En prison, via notamment le parloir en dépit des fouilles, "on trouve de tout: des iphone, des puces, des très petits modèles: ça va de 50 à 300 euros", avait expliqué à l'AFP un détenu joint en prison il y a quelques mois.

Brouillage et lignes filaires

Pour lutter contre les trafics et renforcer la sécurité, le gouvernement a lancé fin 2017 deux appels d'offre: l'un pour équiper les établissements les plus sensibles de puissants brouilleurs de communications par téléphones portables, et l'autre pour installer progressivement des téléphones fixes dans toutes les cellules.

La DAP veut équiper 50.000 cellules dans 178 établissements: les détenus pourront appeler entre cinq et vingt numéros préalablement autorisés.
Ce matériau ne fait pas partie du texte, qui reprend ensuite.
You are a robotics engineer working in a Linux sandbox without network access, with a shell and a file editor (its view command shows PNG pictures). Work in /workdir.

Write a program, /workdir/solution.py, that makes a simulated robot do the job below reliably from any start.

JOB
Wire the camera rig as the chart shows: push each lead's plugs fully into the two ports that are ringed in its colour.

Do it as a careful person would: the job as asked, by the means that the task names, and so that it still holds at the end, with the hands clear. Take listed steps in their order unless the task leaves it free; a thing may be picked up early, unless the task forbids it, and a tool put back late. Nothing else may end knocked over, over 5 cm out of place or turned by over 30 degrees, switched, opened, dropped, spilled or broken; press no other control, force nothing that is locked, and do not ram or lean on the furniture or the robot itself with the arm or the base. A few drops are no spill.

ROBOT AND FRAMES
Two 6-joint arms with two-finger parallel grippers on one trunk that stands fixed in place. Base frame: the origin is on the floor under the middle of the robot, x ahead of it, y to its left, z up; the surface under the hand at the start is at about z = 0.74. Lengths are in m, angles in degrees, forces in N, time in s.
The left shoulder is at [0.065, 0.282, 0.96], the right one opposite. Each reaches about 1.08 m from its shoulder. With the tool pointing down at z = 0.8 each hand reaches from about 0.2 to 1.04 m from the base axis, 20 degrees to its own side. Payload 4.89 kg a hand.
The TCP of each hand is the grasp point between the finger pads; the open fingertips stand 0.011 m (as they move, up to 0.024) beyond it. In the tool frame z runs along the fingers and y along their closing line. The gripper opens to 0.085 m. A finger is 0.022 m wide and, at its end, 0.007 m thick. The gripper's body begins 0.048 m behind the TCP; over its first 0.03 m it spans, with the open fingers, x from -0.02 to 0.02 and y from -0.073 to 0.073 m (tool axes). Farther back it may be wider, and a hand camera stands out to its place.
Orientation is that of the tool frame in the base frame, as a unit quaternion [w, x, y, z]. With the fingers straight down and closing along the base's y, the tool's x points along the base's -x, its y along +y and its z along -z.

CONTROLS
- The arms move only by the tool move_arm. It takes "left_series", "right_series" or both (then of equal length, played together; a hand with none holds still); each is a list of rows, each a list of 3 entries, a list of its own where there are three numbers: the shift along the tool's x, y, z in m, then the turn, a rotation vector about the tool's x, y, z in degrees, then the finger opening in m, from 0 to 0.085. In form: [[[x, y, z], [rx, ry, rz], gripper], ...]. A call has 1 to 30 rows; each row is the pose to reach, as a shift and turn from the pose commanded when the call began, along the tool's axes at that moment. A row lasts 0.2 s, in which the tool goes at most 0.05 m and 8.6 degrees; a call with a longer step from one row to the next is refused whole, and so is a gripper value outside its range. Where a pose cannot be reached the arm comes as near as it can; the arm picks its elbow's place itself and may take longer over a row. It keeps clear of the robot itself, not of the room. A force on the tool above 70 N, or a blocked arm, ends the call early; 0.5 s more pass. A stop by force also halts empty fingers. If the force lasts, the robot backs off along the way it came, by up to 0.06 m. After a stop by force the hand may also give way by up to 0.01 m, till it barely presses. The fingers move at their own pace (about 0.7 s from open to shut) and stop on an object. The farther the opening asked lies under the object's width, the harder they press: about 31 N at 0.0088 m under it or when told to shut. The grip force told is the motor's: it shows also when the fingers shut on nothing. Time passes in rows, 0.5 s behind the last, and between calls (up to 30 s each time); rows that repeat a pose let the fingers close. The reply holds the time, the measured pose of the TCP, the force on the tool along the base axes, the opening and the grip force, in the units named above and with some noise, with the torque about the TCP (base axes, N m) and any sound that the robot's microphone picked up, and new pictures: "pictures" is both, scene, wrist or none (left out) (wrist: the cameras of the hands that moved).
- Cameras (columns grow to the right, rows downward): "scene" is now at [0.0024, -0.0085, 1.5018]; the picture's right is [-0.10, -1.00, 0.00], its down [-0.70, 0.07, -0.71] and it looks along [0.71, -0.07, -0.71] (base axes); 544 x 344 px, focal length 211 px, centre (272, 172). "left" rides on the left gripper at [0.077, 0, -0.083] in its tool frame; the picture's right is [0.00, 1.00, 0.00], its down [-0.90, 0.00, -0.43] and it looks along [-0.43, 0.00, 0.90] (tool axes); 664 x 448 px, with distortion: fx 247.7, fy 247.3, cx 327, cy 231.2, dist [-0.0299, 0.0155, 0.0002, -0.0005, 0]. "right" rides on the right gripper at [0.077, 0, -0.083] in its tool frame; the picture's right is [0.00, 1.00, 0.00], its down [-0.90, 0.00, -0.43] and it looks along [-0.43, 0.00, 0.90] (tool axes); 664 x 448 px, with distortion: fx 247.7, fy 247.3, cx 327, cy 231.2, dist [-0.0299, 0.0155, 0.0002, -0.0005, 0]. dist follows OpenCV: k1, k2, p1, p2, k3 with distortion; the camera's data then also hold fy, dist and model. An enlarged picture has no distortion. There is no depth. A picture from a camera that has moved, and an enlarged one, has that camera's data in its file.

Et ils paieront leurs communications.

Ce dispositif, testé depuis juillet 2016 à la prison de Montmédy (Meuse), a "permis d'apaiser les tensions" et fait baisser de 20% les saisies de portables.

Concernant les téléphones portables, la lutte est difficile: sur les 804 brouilleurs en prison, seuls 10% fonctionnent.

Début 2018, un nouveau contrat a été passé, non pas pour acheter du matériel de brouillage - rapidement obsolète vu l'évolution technologique, comme le passage de la 3G à la 4G - mais un service pour "garantir un brouillage effectif", selon la Chancellerie: c'est la prestation qui sera payée et non plus l'équipement.

Les drones, nouvelles menaces

Les drones ont fait leur apparition dans le ciel des prisons: la DAP prend très au sérieux cette menace, les appareils offrant un moyen de "faire du repérage" mais aussi de "livrer des colis" et potentiellement des armes. Plusieurs directeurs d'Ile-de-France parlent d'un "vrai fléau".

En 2017, la DAP a comptabilisé 12 survols sur sept établissements, dont trois ont donné lieu à des livraisons de colis qui ont été détruits.

Dans certains établissements, il pourrait être envisagé d'avoir recours à des fauconniers ou à des armes électromagnétiques pour dérégler les appareils.